The problem I see with the preceding comments is that when they place blame, they all begin with “I blame…” and then point to someone or some group that does not include themselves.
The perception that Republicans are “anti-Latino” is a very damaging perception for Republican candidates, and like Dr. DeMille says, it will continue to be a problem until addressed.
The corruption that Kieth mentions is also a problem for the Republican party, which is why I voted the way I did. I could not see myself supporting a candidate who is, at best, ignoring the corruption, and at worst complicit with an organization that is so obviously corrupt. I disagree so strongly with Obama that I would never even entertain the thought of voting for him.
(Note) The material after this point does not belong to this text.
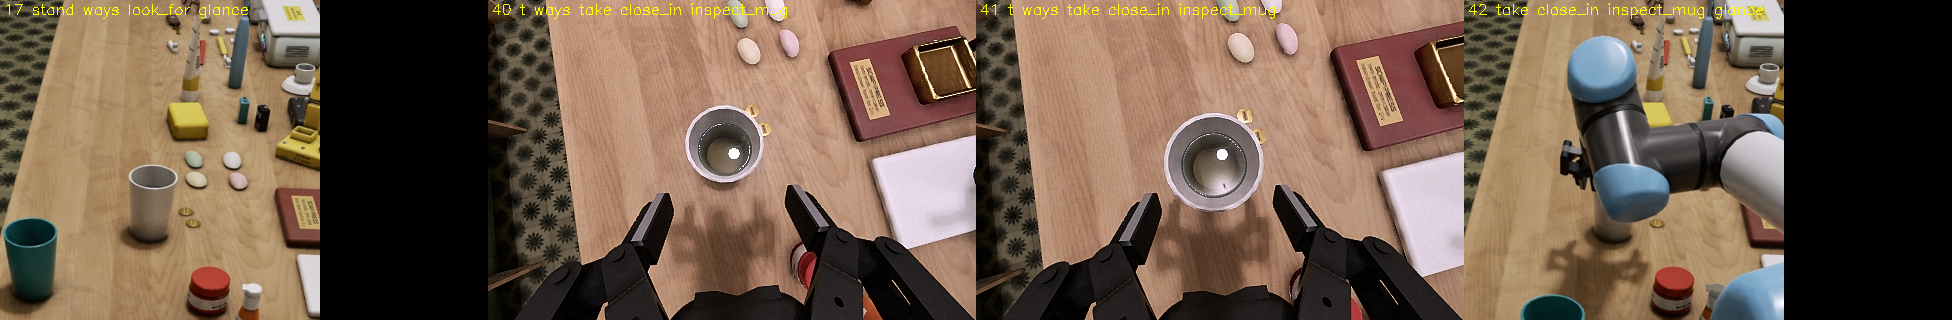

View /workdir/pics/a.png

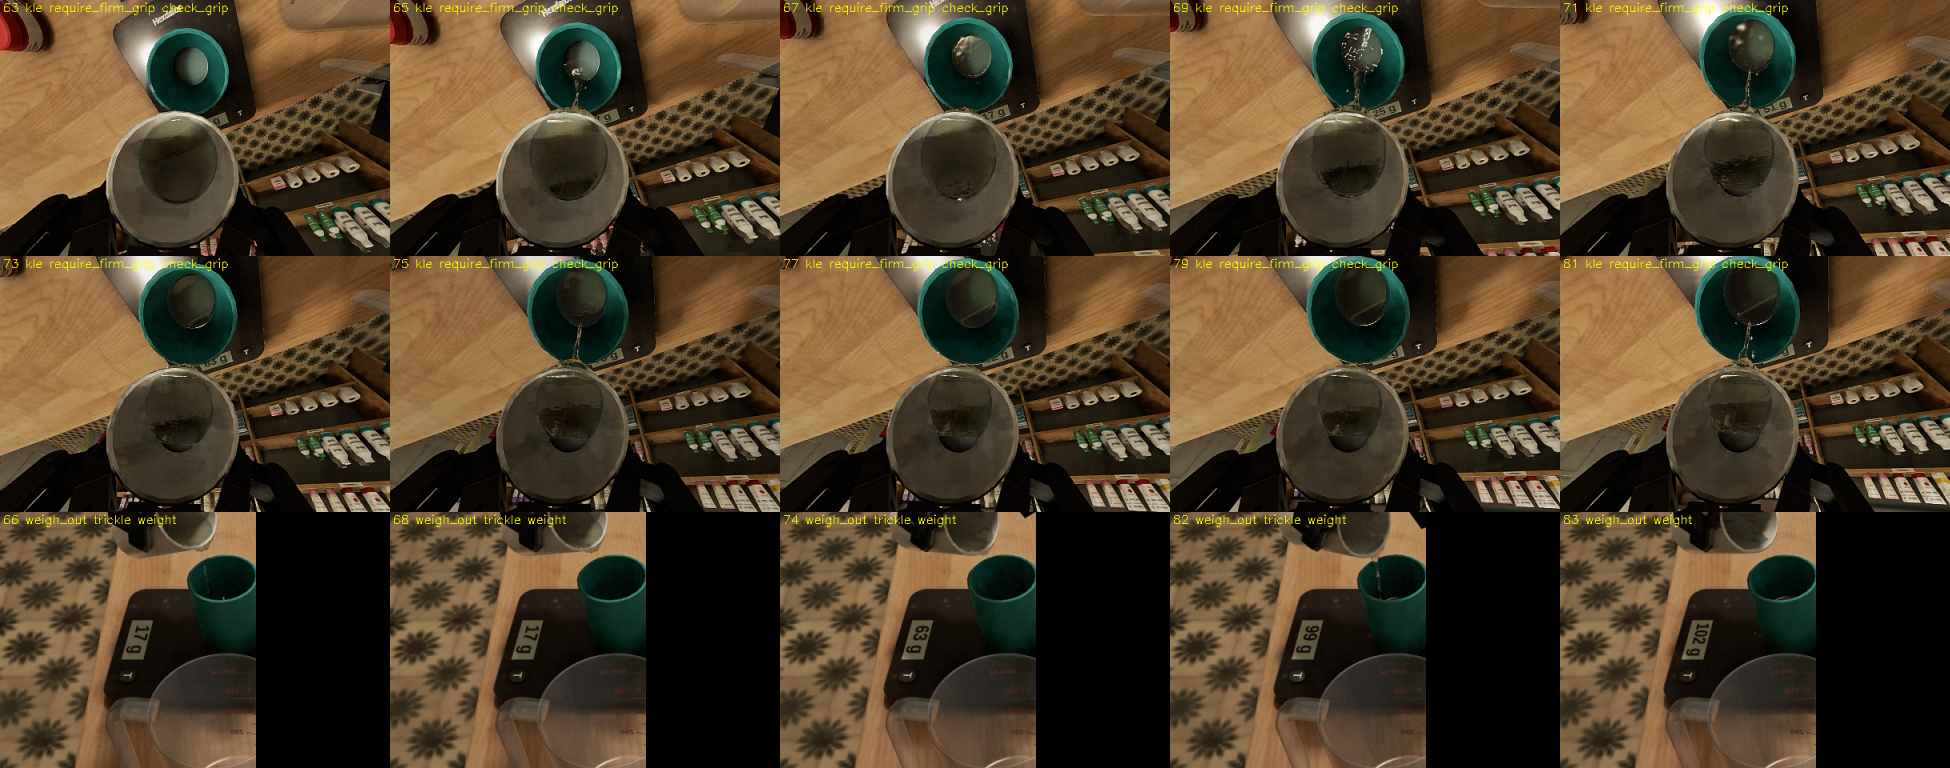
I am also a strong believer that the only wasted vote is one for which you must hold your nose. So I voted for someone I knew I could hold accountable for every action he made as president.
The Tea Party, as was pointed out, is not a monolithic or unified movement. The not-unified nature is where I see it’s weakness. Divided we accomplish nothing, but unification does not come from political maneuvering. Unification comes from understanding and cooperation. Unification comes from having a common goal, a common purpose. The further away from the local neighborhood you go, the harder you will find it to create unification, and so the more general and generic the common purpose must be.
The further down this road we go, the more a violent revolution becomes likely. A bloody revolution today would be more like the French revolution, and less like the American Revolution.
As evidenced by the reaction of the “losers” on their Facebook wall posts, many people today are motivated by their emotions, fed by their despair with the current situation, rather than by their reason and a hope for a better situation. People want to find anybody else but themselves to blame for the dangerous situation in which we find ourselves.